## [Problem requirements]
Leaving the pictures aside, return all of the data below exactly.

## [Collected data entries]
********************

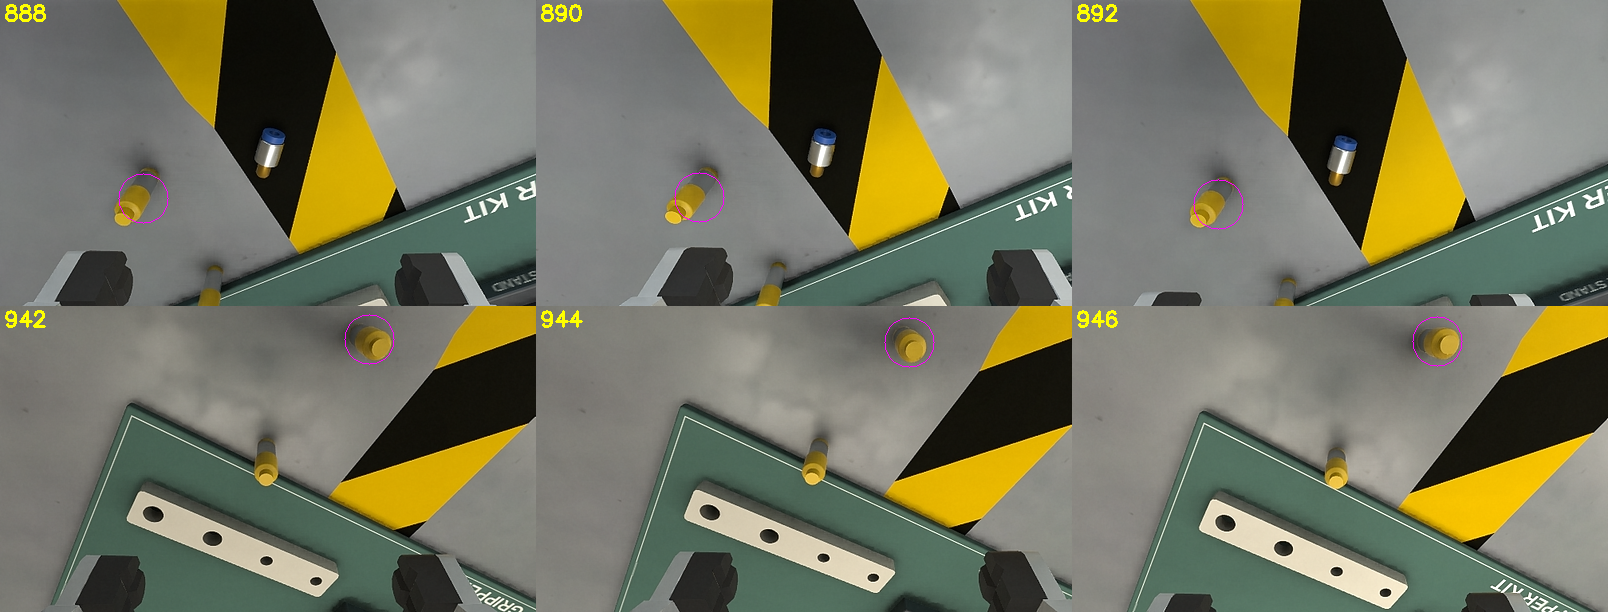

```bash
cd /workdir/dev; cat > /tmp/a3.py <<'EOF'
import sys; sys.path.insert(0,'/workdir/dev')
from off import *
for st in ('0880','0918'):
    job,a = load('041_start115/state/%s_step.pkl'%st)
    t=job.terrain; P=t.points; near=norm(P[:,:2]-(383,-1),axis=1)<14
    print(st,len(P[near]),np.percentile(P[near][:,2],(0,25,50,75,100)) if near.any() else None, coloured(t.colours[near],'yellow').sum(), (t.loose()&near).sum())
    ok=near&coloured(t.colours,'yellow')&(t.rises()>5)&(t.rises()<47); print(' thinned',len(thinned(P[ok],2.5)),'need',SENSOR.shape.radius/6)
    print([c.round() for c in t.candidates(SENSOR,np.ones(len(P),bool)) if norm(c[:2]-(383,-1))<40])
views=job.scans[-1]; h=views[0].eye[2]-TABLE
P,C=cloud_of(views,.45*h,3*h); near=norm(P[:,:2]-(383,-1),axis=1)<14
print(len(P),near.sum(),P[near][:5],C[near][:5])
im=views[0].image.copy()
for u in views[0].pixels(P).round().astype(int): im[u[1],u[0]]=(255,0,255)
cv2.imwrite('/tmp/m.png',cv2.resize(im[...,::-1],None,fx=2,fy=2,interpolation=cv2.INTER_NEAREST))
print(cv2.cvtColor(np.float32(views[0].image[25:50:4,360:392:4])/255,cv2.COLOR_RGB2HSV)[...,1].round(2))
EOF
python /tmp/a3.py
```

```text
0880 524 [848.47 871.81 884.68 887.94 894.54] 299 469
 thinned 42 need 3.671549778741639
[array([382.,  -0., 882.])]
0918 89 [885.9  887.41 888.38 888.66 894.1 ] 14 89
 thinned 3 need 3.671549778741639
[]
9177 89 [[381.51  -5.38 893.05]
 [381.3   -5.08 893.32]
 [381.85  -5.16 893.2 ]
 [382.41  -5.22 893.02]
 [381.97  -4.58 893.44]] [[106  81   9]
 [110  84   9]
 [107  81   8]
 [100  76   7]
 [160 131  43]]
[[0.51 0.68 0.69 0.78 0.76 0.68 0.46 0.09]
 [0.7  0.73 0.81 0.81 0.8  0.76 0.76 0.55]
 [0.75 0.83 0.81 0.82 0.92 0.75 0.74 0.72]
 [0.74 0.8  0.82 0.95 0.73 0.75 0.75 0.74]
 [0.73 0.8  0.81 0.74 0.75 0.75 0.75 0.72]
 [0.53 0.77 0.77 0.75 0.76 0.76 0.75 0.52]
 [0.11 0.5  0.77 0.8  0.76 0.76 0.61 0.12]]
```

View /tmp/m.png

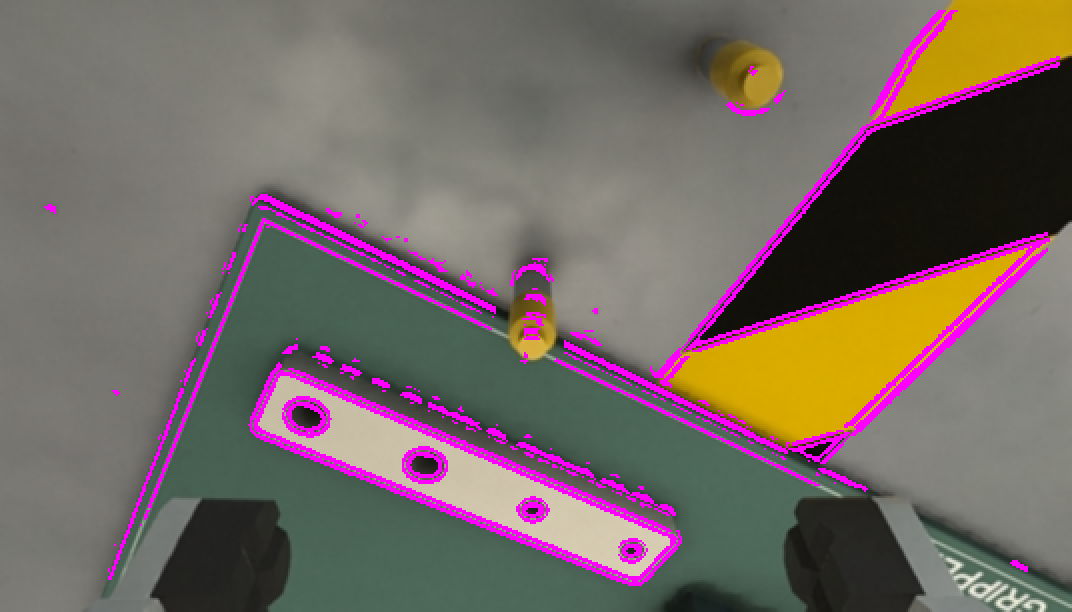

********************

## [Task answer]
```bash
cd /workdir/dev; cat > /tmp/a3.py <<'EOF'
import sys; sys.path.insert(0,'/workdir/dev')
from off import *
for st in ('0880','0918'):
    job,a = load('041_start115/state/%s_step.pkl'%st)
    t=job.terrain; P=t.points; near=norm(P[:,:2]-(383,-1),axis=1)<14
    print(st,len(P[near]),np.percentile(P[near][:,2],(0,25,50,75,100)) if near.any() else None, coloured(t.colours[near],'yellow').sum(), (t.loose()&near).sum())
    ok=near&coloured(t.colours,'yellow')&(t.rises()>5)&(t.rises()<47); print(' thinned',len(thinned(P[ok],2.5)),'need',SENSOR.shape.radius/6)
    print([c.round() for c in t.candidates(SENSOR,np.ones(len(P),bool)) if norm(c[:2]-(383,-1))<40])
views=job.scans[-1]; h=views[0].eye[2]-TABLE
P,C=cloud_of(views,.45*h,3*h); near=norm(P[:,:2]-(383,-1),axis=1)<14
print(len(P),near.sum(),P[near][:5],C[near][:5])
im=views[0].image.copy()
for u in views[0].pixels(P).round().astype(int): im[u[1],u[0]]=(255,0,255)
cv2.imwrite('/tmp/m.png',cv2.resize(im[...,::-1],None,fx=2,fy=2,interpolation=cv2.INTER_NEAREST))
print(cv2.cvtColor(np.float32(views[0].image[25:50:4,360:392:4])/255,cv2.COLOR_RGB2HSV)[...,1].round(2))
EOF
python /tmp/a3.py
```

```text
0880 524 [848.47 871.81 884.68 887.94 894.54] 299 469
 thinned 42 need 3.671549778741639
[array([382.,  -0., 882.])]
0918 89 [885.9  887.41 888.38 888.66 894.1 ] 14 89
 thinned 3 need 3.671549778741639
[]
9177 89 [[381.51  -5.38 893.05]
 [381.3   -5.08 893.32]
 [381.85  -5.16 893.2 ]
 [382.41  -5.22 893.02]
 [381.97  -4.58 893.44]] [[106  81   9]
 [110  84   9]
 [107  81   8]
 [100  76   7]
 [160 131  43]]
[[0.51 0.68 0.69 0.78 0.76 0.68 0.46 0.09]
 [0.7  0.73 0.81 0.81 0.8  0.76 0.76 0.55]
 [0.75 0.83 0.81 0.82 0.92 0.75 0.74 0.72]
 [0.74 0.8  0.82 0.95 0.73 0.75 0.75 0.74]
 [0.73 0.8  0.81 0.74 0.75 0.75 0.75 0.72]
 [0.53 0.77 0.77 0.75 0.76 0.76 0.75 0.52]
 [0.11 0.5  0.77 0.8  0.76 0.76 0.61 0.12]]
```

View /tmp/m.png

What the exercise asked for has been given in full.